Sarah’s back on the job in homicide, but things may never be the same again. TV news and local political factions are playing up the racial aspects to the media, until even Sarah’s fellow DPD officers aren’t sure if they can trust her. Angel Johnson is Sarah’s new partner. She’s female, she’s black and has a huge chip on her shoulder. There’s not much time for working out relationship issues, though. One man’s grizzly garroting at Northpark Mall is followed almost immediately by another. When a TV news reporter announces on the air that she’s got a message from the killer, Sarah and Angel have to put aside their differences and do everything they can to find this guy and stem the rising tide of local panic.

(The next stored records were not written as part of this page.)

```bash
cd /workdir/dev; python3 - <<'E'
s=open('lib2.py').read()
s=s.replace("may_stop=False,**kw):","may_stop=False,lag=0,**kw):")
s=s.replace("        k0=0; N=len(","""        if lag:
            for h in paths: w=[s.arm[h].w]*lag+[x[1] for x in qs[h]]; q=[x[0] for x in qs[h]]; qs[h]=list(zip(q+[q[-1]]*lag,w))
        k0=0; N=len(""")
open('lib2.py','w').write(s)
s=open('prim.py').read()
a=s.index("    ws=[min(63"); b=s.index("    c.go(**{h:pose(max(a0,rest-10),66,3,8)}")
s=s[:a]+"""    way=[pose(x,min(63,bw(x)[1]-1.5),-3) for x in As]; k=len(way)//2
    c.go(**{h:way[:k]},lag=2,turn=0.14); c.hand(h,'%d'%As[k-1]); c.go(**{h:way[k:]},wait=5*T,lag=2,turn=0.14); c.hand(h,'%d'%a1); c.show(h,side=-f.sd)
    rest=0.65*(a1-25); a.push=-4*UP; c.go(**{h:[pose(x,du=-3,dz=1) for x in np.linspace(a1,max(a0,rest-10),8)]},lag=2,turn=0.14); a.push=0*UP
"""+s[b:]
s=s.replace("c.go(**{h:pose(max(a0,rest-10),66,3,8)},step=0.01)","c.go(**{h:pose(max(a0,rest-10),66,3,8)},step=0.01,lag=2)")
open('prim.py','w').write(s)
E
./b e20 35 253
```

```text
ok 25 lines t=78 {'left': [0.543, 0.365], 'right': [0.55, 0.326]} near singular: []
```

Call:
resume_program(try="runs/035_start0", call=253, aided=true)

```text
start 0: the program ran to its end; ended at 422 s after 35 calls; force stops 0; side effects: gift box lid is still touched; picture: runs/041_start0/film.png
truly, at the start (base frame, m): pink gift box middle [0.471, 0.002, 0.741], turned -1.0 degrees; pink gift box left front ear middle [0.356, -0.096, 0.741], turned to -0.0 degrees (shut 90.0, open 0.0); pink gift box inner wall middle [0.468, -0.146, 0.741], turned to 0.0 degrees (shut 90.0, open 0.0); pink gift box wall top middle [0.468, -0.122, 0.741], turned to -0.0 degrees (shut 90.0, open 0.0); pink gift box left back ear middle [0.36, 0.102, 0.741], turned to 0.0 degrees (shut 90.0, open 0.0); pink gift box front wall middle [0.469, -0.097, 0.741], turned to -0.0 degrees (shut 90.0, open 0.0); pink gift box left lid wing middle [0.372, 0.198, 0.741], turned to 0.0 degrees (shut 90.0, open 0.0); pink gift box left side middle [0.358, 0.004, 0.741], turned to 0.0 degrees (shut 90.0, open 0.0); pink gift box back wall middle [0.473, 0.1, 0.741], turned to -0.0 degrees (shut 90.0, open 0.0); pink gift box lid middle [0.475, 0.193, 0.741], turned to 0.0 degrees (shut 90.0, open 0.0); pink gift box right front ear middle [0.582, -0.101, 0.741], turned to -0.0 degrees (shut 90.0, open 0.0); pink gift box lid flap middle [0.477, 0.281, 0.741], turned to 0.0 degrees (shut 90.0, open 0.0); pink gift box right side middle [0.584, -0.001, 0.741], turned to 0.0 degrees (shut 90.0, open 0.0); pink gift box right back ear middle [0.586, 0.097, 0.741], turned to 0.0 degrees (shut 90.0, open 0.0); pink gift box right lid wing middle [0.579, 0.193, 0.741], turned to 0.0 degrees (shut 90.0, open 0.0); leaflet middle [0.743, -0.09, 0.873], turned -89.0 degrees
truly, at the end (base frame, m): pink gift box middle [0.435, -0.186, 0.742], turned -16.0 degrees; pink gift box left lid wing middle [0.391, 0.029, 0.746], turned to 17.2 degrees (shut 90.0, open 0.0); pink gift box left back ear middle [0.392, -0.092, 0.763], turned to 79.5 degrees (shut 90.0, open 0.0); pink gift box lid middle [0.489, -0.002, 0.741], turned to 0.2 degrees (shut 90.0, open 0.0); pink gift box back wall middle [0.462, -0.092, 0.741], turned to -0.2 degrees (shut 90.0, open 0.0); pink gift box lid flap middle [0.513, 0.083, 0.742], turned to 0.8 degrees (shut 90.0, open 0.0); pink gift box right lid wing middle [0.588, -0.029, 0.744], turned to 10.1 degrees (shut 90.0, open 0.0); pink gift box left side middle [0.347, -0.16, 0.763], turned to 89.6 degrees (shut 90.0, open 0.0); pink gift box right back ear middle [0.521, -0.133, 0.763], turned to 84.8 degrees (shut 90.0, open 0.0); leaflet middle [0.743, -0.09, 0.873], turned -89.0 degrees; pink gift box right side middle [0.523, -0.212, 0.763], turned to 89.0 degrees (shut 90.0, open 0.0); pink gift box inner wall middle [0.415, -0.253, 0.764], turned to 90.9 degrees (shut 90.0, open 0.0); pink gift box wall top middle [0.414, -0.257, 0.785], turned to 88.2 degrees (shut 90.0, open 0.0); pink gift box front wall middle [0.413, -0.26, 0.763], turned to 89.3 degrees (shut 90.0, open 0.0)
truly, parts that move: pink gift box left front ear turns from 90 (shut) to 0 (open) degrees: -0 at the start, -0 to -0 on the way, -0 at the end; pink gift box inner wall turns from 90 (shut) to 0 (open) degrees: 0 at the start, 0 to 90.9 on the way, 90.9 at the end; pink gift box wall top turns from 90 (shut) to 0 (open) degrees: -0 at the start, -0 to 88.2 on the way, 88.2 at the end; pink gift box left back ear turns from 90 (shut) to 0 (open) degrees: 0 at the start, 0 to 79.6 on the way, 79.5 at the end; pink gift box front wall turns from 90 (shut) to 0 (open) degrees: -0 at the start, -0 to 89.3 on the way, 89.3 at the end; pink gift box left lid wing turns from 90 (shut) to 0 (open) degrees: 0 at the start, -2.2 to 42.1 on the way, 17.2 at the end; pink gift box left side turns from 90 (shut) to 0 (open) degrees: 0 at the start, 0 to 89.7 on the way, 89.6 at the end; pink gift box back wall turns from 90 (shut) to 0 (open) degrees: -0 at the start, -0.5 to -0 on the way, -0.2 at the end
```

OPEN SEASON is a complex and unusual book. It encompasses elements typical in a police procedural, but delves deeper into the emotional turmoil haunting both Sarah and Angel, making it clear that there is life behind the badge. Issues of racism are succinctly, if scantily, portrayed and resolved. The characters are developed enough to hold readers’ interest and yet leave them wanting more. OPEN SEASON is a dark ride through familiar tunnels that lead to a sober conclusion.

A realistic illustration of an epidemic that cannot be resolved en masse, filtered with the hope that differences resolved one individual at a time, while difficult to measure, hold the promise of ultimate and permanent change.